The required scopes are openid email profile. The backend doesn't request custom scopes.

Configure the backend

AUTH_MODE=openidconnect
AUTH_ISSUER=https://idp.example.com
AUTH_CLIENT_ID=<from-idp>
AUTH_CLIENT_SECRET=<from-idp>
AUTH_NAME="My SSO"
AUTH_ICON=https://idp.example.com/logo.svg
SESSION_SECRET=<openssl rand -base64 48>
FRONTEND_URL=https://mangacollector.example.com

Tested IdPs

These have been verified end-to-end:

  • Defguard (the dev compose example uses this)
  • Authentik
  • Keycloak (≥ 21)
  • Auth0

If your IdP exposes the discovery document at a non-standard path, set AUTH_ISSUER_BASE_PATH to the prefix that gets appended after the issuer host. Example for Defguard:

AUTH_ISSUER=https://idp.example.com
AUTH_ISSUER_BASE_PATH=/api/v1/oauth/

The backend will fetch https://idp.example.com/api/v1/oauth/.well-known/openid-configuration instead of the default location.

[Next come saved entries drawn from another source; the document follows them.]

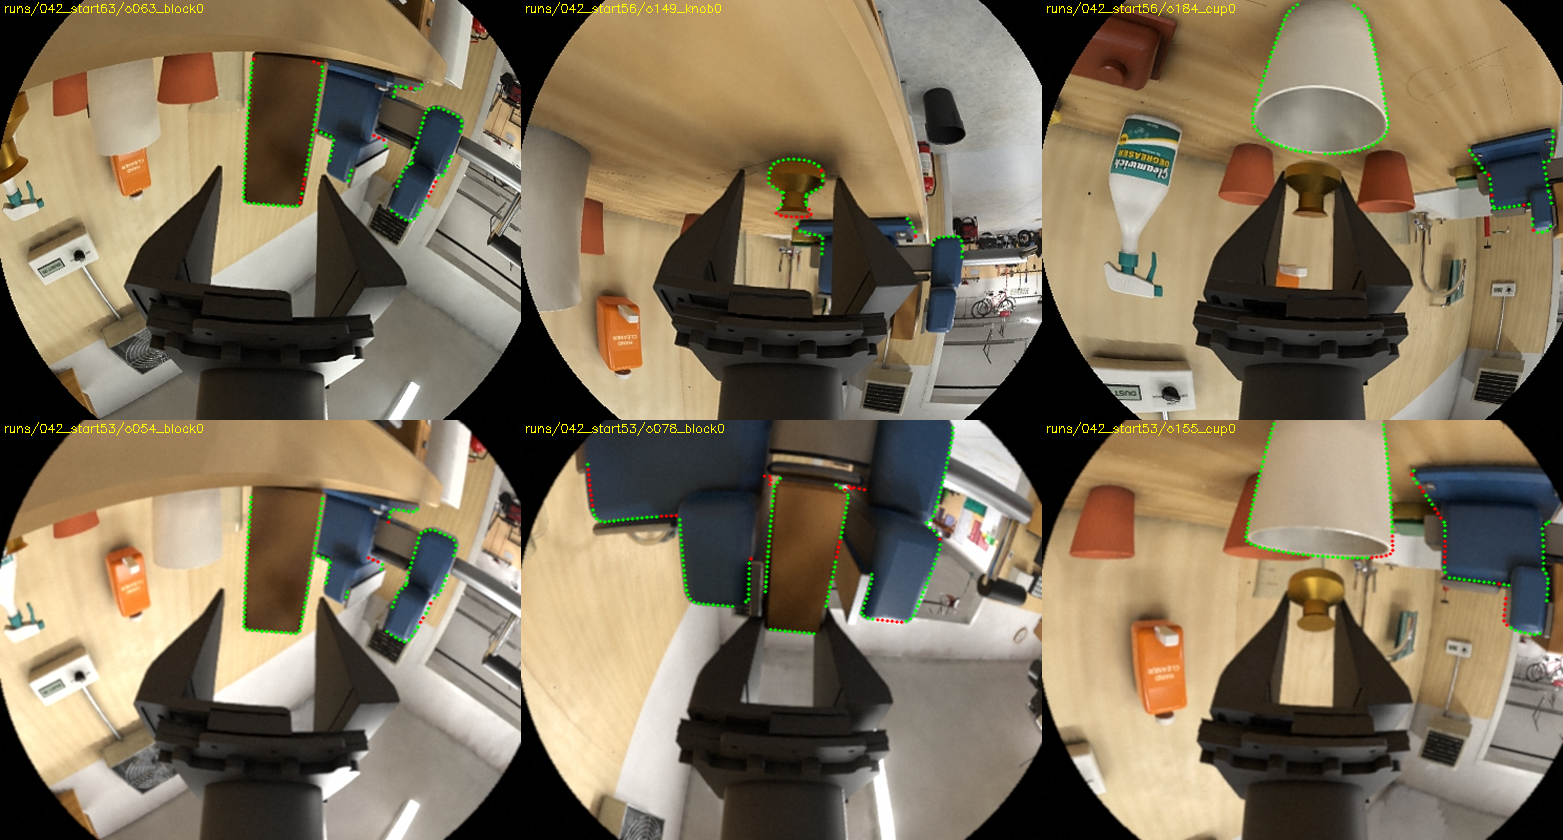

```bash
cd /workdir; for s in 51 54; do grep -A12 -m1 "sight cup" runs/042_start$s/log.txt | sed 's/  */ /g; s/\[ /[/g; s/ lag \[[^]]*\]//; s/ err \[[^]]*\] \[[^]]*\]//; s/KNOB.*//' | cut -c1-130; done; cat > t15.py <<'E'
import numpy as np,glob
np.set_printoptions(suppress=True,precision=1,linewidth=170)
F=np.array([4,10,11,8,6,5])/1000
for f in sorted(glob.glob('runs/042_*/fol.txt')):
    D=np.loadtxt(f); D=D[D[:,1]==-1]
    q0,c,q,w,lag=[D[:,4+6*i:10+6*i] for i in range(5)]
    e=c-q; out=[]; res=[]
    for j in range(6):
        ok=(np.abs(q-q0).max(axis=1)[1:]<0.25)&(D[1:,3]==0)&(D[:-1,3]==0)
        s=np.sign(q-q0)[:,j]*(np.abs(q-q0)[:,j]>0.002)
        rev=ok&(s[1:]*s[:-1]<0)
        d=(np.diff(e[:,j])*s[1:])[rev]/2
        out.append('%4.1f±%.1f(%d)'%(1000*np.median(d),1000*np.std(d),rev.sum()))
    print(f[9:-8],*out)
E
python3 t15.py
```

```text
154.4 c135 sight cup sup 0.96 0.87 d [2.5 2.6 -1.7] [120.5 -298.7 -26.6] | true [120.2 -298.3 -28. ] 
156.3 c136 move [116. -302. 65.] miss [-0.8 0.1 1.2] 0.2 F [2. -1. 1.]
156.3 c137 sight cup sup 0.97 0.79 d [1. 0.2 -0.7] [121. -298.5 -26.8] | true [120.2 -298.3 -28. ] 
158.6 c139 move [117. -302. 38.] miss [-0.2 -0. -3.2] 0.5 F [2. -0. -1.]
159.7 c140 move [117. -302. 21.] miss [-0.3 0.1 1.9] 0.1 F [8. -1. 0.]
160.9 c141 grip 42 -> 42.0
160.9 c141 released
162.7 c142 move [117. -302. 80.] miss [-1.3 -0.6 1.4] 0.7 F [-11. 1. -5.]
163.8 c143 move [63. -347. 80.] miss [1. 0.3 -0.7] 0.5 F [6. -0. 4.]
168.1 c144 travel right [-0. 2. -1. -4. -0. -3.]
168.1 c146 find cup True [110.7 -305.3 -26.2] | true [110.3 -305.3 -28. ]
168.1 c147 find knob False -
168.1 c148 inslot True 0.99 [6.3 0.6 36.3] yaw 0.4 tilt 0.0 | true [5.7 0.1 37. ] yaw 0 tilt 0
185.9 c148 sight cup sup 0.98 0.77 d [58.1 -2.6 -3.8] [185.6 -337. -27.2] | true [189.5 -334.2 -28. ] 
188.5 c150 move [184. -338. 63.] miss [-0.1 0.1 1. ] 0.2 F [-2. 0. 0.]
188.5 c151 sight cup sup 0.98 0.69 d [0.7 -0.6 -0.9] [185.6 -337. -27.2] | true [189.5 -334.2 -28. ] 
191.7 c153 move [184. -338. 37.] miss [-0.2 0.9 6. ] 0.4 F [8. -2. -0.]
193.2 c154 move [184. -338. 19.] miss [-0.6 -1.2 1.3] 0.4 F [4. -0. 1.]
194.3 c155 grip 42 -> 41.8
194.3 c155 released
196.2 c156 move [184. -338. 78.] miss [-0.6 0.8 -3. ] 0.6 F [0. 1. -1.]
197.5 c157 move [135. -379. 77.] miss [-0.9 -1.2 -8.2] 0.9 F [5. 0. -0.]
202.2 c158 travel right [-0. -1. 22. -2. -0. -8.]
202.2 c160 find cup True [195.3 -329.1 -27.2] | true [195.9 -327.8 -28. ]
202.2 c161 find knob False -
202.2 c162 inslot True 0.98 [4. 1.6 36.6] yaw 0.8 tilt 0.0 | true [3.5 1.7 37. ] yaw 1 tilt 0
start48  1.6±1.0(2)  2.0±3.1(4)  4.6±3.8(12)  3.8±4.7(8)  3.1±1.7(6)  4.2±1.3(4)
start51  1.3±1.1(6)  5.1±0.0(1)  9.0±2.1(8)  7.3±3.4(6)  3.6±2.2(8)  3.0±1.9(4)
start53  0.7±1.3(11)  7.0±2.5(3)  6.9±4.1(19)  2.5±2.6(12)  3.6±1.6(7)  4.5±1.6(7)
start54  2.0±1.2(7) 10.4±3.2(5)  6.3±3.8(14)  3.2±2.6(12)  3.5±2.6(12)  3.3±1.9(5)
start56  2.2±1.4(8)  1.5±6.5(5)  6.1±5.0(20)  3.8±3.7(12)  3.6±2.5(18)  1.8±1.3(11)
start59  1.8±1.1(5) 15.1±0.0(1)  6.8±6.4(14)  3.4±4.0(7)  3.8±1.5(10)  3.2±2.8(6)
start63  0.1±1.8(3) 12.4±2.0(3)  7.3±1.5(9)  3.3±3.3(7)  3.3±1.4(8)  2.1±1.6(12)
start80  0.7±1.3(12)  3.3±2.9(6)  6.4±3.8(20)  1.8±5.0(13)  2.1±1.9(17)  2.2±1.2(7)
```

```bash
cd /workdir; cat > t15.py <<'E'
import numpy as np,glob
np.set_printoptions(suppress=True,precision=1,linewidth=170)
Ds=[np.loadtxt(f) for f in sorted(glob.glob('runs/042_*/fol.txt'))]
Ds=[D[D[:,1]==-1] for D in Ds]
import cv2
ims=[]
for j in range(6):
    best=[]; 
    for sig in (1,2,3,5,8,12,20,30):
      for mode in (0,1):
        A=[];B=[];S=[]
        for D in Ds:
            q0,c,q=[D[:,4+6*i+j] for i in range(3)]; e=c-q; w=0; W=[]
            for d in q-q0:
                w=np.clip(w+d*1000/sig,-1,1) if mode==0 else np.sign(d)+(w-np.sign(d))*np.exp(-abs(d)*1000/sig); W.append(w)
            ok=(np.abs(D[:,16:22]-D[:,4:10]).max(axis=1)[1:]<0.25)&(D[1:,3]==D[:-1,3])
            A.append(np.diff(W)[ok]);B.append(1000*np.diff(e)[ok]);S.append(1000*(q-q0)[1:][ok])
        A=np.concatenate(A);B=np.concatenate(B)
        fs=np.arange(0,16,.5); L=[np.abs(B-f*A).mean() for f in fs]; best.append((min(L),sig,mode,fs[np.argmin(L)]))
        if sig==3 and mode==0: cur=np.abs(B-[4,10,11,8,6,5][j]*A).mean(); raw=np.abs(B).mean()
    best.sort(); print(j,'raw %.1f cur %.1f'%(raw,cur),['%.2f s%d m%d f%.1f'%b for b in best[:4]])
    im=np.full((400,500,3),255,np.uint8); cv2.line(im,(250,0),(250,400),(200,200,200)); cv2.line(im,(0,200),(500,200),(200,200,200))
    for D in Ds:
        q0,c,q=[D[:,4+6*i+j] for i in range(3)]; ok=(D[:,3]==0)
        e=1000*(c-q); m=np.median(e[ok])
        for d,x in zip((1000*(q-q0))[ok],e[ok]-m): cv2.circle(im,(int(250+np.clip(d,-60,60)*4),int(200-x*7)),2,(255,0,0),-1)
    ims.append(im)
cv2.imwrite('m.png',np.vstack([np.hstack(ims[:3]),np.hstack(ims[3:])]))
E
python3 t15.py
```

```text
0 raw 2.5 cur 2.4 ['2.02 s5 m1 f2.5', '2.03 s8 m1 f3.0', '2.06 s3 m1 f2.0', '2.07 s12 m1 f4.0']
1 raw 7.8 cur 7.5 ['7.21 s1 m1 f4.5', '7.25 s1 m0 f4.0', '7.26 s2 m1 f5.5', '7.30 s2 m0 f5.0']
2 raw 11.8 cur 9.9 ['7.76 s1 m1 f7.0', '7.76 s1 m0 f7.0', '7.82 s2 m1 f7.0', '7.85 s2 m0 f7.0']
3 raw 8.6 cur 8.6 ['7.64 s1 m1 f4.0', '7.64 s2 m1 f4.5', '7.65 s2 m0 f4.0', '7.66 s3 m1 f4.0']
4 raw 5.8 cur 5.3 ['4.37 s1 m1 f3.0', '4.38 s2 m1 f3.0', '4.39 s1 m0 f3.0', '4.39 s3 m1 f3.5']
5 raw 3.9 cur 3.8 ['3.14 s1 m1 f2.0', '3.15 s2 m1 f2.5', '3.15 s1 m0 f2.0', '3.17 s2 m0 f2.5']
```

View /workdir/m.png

Customising the sign-in button

AUTH_NAME and AUTH_ICON control the button shown on /log-in:

AUTH_NAME="Acme SSO"
AUTH_ICON=https://acme.example.com/sso.svg

AUTH_ICON accepts the literal value google (built-in glyph) or any URL pointing to a PNG / SVG.


Sessions

Sessions are persisted in Postgres (sessions table). Cookies are:

  • HttpOnly (no JS access)
  • SameSite=Lax (mitigates CSRF for cross-site GETs)
  • Secure (only when FRONTEND_URL starts with https://)
  • 14-day rolling lifetime — every authenticated request bumps the expiry

Active sessions UI

The profile-button dropdown exposes Active sessions — opens a modal listing every device currently signed in (UA-based icon, IP address, last seen). The user can revoke any session from there; the affected device is forced to re-sign-in on its next request.

Forced sign-out

A user can be force-signed-out everywhere by deleting their rows from the sessions table:

DELETE FROM sessions WHERE user_id = (SELECT id FROM users WHERE email = '...');

The next request from any of their tabs receives a 401, and the frontend redirects to /log-in.


Troubleshooting

Symptom Likely cause
OAuth callback returns 400 redirect_uri_mismatch The redirect URI in your IdP doesn't match ${FRONTEND_URL}/auth/callback exactly — including scheme and trailing slash.
Sign-in succeeds but you land back on /log-in Check Set-Cookie is actually being set. In production this requires https:// for Secure cookies; with HTTP, set FRONTEND_URL=http://... and the cookie will drop the Secure flag.
Failed to fetch OIDC discovery document in logs AUTH_ISSUER (+ optional AUTH_ISSUER_BASE_PATH) doesn't resolve to a /.well-known/openid-configuration. Try opening it in your browser.
invalid_client from the IdP Client ID or secret is wrong, or the client is configured for a different redirect_uri.